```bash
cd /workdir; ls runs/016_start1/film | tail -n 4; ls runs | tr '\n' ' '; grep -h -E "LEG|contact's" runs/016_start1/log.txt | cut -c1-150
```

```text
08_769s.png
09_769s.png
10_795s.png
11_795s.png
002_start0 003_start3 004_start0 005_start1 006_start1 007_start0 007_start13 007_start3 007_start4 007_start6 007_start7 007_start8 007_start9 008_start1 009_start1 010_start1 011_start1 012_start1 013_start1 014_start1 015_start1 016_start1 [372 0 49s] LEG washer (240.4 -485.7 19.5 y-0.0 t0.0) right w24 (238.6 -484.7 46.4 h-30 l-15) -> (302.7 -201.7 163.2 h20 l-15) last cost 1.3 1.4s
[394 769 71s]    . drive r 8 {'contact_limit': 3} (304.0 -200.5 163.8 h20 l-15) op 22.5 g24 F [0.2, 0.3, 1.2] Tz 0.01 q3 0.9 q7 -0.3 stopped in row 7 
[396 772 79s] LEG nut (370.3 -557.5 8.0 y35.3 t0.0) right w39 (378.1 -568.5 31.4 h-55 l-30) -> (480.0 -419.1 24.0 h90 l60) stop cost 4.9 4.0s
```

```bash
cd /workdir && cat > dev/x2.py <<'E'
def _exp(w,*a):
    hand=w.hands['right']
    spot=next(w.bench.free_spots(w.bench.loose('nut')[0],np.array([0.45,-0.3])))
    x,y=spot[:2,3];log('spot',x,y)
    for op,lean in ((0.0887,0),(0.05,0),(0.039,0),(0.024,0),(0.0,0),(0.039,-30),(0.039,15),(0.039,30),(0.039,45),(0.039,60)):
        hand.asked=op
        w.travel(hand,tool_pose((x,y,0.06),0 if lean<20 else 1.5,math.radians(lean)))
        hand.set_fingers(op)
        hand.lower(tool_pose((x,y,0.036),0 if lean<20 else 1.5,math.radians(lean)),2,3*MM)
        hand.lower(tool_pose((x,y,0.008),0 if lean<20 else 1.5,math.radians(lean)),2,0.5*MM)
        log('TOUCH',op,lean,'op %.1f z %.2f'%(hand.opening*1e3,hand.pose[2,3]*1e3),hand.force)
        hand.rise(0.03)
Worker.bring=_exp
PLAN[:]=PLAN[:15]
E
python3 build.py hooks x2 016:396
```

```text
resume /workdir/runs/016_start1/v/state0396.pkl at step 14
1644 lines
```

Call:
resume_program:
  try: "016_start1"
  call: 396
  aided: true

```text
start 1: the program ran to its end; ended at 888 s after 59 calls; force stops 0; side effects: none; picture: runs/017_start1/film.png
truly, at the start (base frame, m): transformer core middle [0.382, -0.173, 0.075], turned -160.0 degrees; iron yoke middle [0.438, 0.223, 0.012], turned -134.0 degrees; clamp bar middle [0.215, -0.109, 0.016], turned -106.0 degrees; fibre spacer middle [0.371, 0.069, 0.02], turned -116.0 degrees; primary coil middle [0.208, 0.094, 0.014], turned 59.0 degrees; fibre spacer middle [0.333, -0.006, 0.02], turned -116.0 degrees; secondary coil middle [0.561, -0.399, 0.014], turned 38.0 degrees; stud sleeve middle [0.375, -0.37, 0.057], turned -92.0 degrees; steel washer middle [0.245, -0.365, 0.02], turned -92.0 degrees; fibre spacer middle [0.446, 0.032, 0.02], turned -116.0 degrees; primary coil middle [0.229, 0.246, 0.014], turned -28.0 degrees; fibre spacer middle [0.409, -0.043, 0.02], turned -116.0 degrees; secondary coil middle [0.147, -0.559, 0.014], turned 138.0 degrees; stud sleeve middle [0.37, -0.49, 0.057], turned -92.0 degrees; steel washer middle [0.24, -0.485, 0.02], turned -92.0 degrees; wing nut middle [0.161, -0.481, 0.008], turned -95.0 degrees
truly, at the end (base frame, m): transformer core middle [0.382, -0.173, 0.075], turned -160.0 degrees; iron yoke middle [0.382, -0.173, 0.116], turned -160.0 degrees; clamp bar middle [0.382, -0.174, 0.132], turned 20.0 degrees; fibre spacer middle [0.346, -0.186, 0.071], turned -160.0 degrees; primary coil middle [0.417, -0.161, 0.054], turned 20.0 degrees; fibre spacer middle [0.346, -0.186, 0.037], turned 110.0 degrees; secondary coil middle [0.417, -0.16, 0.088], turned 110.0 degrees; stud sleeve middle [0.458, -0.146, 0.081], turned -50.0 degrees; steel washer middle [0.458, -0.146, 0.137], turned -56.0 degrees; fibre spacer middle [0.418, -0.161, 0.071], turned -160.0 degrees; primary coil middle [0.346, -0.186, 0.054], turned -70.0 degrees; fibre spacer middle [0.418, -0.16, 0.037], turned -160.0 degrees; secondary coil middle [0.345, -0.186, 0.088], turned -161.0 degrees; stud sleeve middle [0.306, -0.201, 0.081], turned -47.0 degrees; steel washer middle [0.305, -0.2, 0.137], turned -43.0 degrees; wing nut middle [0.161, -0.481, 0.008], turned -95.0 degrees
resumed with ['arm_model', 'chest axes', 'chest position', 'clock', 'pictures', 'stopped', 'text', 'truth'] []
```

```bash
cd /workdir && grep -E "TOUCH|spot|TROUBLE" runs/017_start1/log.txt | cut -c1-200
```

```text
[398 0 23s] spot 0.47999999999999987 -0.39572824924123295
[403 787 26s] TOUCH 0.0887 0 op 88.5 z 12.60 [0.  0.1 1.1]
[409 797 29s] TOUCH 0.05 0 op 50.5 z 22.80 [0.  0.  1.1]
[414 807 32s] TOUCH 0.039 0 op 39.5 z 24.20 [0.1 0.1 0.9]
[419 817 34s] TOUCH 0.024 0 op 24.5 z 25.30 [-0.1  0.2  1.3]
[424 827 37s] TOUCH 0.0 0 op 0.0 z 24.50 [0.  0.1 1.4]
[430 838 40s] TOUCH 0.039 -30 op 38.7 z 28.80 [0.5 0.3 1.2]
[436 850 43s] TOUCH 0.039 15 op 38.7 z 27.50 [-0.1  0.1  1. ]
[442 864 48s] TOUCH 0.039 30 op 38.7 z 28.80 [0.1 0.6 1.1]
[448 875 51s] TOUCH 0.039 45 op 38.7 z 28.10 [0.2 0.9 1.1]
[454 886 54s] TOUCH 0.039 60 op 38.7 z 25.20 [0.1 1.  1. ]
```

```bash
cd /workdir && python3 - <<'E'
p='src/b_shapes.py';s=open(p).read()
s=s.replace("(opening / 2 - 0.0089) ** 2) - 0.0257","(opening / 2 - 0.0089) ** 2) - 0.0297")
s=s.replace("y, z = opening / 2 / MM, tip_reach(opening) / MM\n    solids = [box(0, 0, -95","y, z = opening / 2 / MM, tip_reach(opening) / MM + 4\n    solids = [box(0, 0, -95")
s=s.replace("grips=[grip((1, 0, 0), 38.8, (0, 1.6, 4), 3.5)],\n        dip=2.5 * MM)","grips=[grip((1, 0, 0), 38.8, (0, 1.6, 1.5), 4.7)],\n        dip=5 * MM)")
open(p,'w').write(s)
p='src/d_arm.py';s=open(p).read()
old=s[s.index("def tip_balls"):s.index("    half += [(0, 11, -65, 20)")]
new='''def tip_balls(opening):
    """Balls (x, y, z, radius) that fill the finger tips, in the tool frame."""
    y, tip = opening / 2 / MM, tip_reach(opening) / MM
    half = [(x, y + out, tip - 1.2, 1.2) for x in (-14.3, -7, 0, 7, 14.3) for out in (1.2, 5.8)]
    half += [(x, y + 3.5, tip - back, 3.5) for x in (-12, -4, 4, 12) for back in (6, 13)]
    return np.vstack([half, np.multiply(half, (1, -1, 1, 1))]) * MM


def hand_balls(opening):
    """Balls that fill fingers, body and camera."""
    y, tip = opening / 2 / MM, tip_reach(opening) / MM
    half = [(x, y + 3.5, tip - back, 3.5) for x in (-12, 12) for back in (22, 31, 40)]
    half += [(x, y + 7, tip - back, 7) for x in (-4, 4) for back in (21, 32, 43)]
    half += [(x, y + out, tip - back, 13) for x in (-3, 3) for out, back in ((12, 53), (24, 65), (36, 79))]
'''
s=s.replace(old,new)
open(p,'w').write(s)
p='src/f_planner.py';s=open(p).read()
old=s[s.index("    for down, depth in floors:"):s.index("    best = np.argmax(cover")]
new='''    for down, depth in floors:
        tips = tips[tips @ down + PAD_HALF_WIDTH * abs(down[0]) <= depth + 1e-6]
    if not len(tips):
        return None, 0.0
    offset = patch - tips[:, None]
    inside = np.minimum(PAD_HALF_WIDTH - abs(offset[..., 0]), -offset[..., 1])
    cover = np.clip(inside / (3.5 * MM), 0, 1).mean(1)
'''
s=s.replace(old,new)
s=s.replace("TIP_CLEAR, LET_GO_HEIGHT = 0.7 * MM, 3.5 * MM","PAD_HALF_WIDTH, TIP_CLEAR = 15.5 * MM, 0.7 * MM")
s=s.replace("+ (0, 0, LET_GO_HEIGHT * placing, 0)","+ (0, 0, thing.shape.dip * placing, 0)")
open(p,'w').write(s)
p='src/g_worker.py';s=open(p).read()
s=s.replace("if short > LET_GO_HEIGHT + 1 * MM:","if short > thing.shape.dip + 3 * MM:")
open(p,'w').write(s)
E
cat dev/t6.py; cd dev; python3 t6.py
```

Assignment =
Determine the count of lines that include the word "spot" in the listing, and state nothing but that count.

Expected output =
4